こちらに来る前には、南相馬市に来たら空を見上げて、「南相馬」「フクシマ」「福島第一原発」というテレビや雑誌から切り取られる記号化された被災地ではなく、自分の感じたその地の空がどうなっているかを体験しようと思っていました。そして、空を見上げてみました。20110506_162015 そこには青い空と白い雲。当たり前風景ですが自分が見慣れたいつもと同じ風景が広がっています。自分と地震、津波、原発をつなぎとめる何かがやっと見えた気がしました。どれだけネットで情報を得ても、どれだけ人のブログをのぞいても、どれだけ新聞を読んでも、テレビを観てもわからないこと、結局はそこに住む人達と話し手を握りあいお互いを感じあうことでしか、南相馬の空は見えてこないこんな当たり前のことが分かりました。それは出発前に感じていたことと同じでした。

●南相馬総合病院

さて、出発です。最後の日は南相馬市立総合病院で演奏をします。いつものようにコンビニで朝食を買い出かけます。病院に着くと、事務の方々が待合室のイスを動かして演奏場所を作ってくださいました。皆さん、会計を待っている間に演奏を聴いています。20110506_130048 副院長の及川先生がとてもとても丁重な紹介をにこにこしながらして下さいます。僕からも挨拶をとうながされ、ただ一言「神戸から参りました医師の新城です。たった4日間しかいられなくて本当に申し訳ありません。皆さんのことは忘れません」とだけ話し演奏を始めました。

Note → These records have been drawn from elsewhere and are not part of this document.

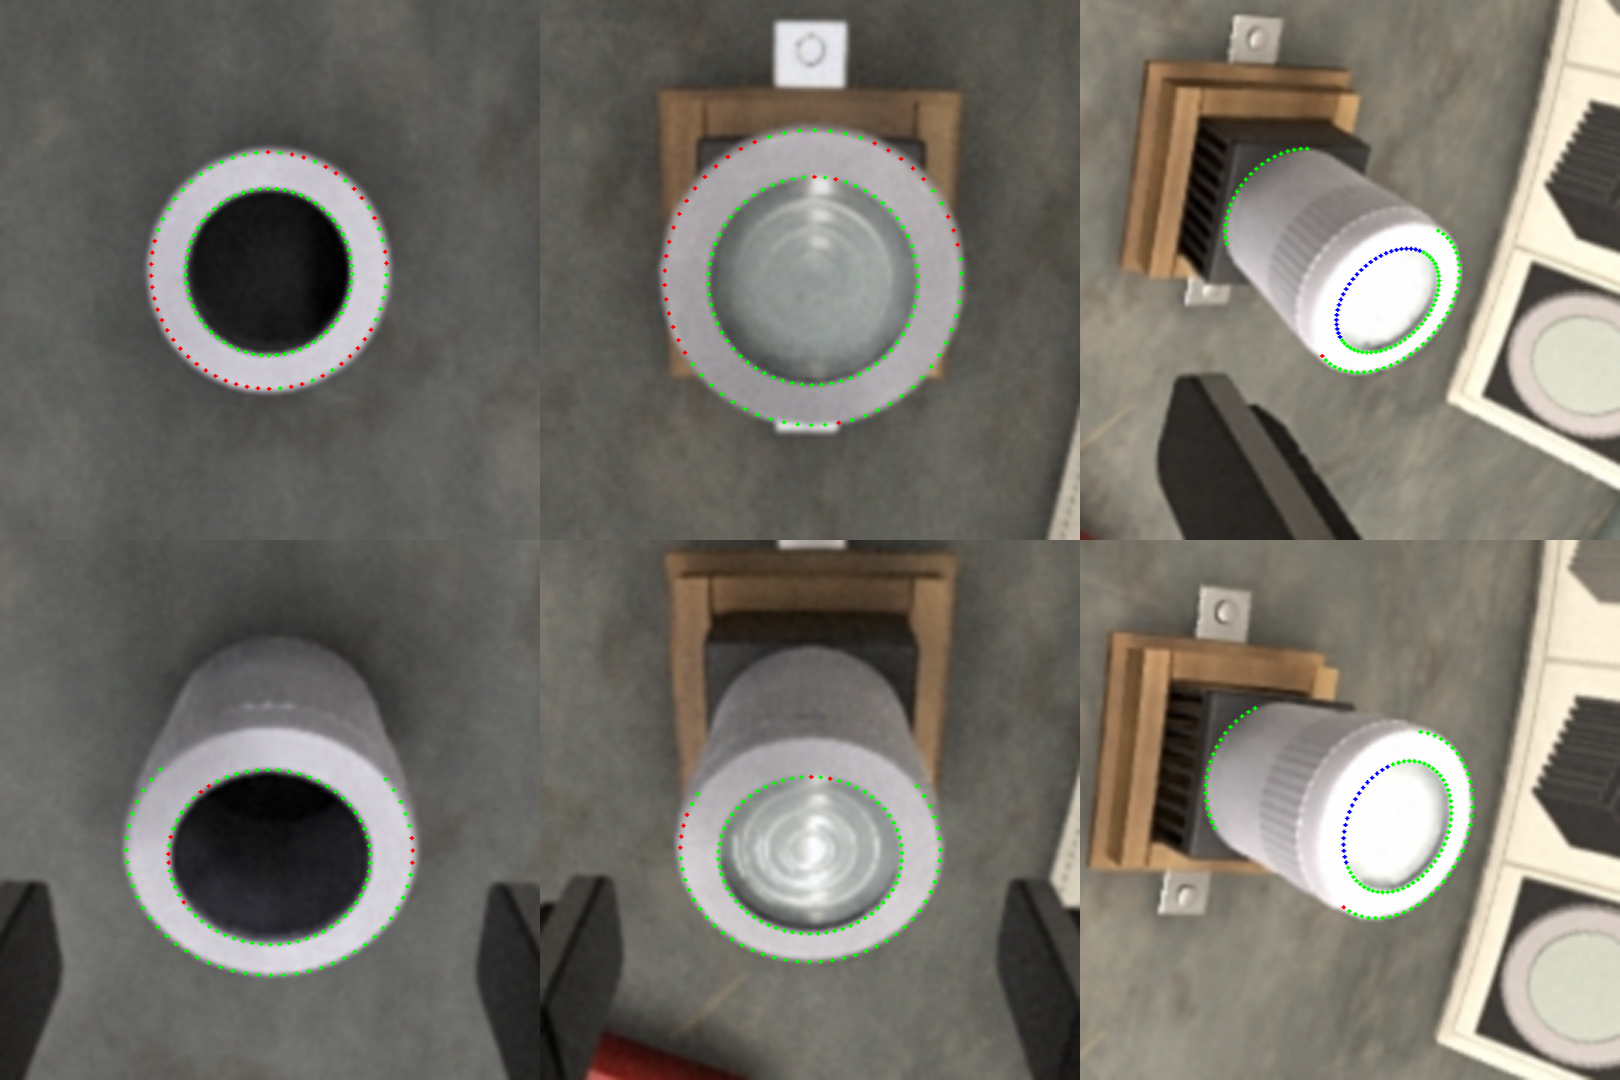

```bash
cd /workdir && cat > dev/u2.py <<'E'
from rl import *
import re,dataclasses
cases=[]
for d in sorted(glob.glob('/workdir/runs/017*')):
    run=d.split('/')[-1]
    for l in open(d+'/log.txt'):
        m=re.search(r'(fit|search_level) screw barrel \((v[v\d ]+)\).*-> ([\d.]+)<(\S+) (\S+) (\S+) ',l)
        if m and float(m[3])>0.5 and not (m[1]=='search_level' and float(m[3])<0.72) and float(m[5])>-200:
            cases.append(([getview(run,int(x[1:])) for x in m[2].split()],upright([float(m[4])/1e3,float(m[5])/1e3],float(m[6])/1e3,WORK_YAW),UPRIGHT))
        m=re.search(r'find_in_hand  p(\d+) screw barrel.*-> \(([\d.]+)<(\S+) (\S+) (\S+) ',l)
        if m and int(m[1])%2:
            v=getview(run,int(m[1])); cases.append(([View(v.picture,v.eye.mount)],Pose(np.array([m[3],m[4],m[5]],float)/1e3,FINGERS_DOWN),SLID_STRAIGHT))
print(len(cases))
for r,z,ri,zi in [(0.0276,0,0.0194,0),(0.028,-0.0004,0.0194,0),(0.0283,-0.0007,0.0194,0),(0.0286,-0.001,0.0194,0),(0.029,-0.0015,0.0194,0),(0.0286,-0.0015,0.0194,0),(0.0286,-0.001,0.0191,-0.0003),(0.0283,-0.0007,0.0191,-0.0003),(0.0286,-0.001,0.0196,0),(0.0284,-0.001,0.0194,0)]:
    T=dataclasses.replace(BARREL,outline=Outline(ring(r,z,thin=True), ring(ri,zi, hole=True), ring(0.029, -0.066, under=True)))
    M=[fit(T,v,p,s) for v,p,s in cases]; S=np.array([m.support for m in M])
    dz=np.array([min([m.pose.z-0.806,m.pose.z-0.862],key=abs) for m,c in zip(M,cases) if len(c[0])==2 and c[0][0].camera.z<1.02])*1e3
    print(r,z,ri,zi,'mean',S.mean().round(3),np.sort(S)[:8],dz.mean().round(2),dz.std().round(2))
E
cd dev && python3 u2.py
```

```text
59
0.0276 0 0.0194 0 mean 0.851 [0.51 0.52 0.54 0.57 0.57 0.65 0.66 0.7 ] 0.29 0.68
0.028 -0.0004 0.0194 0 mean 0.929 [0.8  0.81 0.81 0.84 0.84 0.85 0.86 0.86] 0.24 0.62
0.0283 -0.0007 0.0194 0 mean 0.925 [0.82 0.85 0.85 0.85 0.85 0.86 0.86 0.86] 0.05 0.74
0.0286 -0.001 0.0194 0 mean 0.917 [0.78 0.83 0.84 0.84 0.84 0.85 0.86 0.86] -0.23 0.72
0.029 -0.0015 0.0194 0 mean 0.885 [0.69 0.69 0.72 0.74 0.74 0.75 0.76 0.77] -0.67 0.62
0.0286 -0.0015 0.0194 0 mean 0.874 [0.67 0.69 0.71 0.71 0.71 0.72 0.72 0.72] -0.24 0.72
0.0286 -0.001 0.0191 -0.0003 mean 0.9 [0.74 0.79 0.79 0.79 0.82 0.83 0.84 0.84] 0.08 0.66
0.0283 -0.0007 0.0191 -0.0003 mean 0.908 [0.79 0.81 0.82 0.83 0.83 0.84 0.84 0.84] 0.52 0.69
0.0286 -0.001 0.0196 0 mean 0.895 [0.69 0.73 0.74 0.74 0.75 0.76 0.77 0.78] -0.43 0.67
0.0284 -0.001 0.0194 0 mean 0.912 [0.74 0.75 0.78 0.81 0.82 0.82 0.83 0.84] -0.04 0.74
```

どこの避難所でもそうですが、演奏者と目を合わせながら大きな声で歌う方はほとんどいらっしゃいません。皆さん気恥ずかしそうに歌詞カードに目を落とし、自分の口元で歌詞をくちずさみます。20110506_130157 音楽のボランティアで気をつけていることがあります。無理に演奏や活動に皆さんを巻き込まないことです。自分たちが楽しそうに演奏している姿とエネルギーを皆さんに音と共に届けるこういう心構えが僕は必要だと思います。慰問演奏をしていて一番楽しんでいるのは他でもない自分なのです!原田さんと一緒に合奏し自分の気に入った曲を弾くのがとてもとても楽しいことなのです。皆さん、僕の楽しみにお付き合い下さりありがとうございました。(ひまわりや赤いスイートピーは僕の好みです)

仲良くなった事務の方と写真を撮り、午前10時に病院を出発しました。20110506_130229 帰りに津波の被害を受けた場所をもう一度通ってみました。多くの自衛隊の方々が瓦礫の撤去のために働いていました。交通整理も誠実そうなまなざしです。20110506_130258 迷彩服を着て遠くから見るとその異様で非日常な状況に人の心には恐怖を生みます。でも近くによって話せばみんな顔がちがいます。昨日トイレであった防護服の警察官もそうです。昨日夕方にケガをして南相馬市立総合病院であった警察官や自衛隊の方もそうです。みんなみんな名前のある同じ志を持った人達なのです。その事もとても良く分かりました。

AERAで震災直後「放射能がくる」とわざとショッキングな表紙で購読者の恐怖と好奇心を喚起しました。それには多くの批判があり、実際に連載を打ち切ったライターもいました。でも僕は思います。あの表紙に写った防護服の男性。その方にも名前があり家族があり使命がある。表紙の彼という人格を今の僕はちゃんと感じることができます。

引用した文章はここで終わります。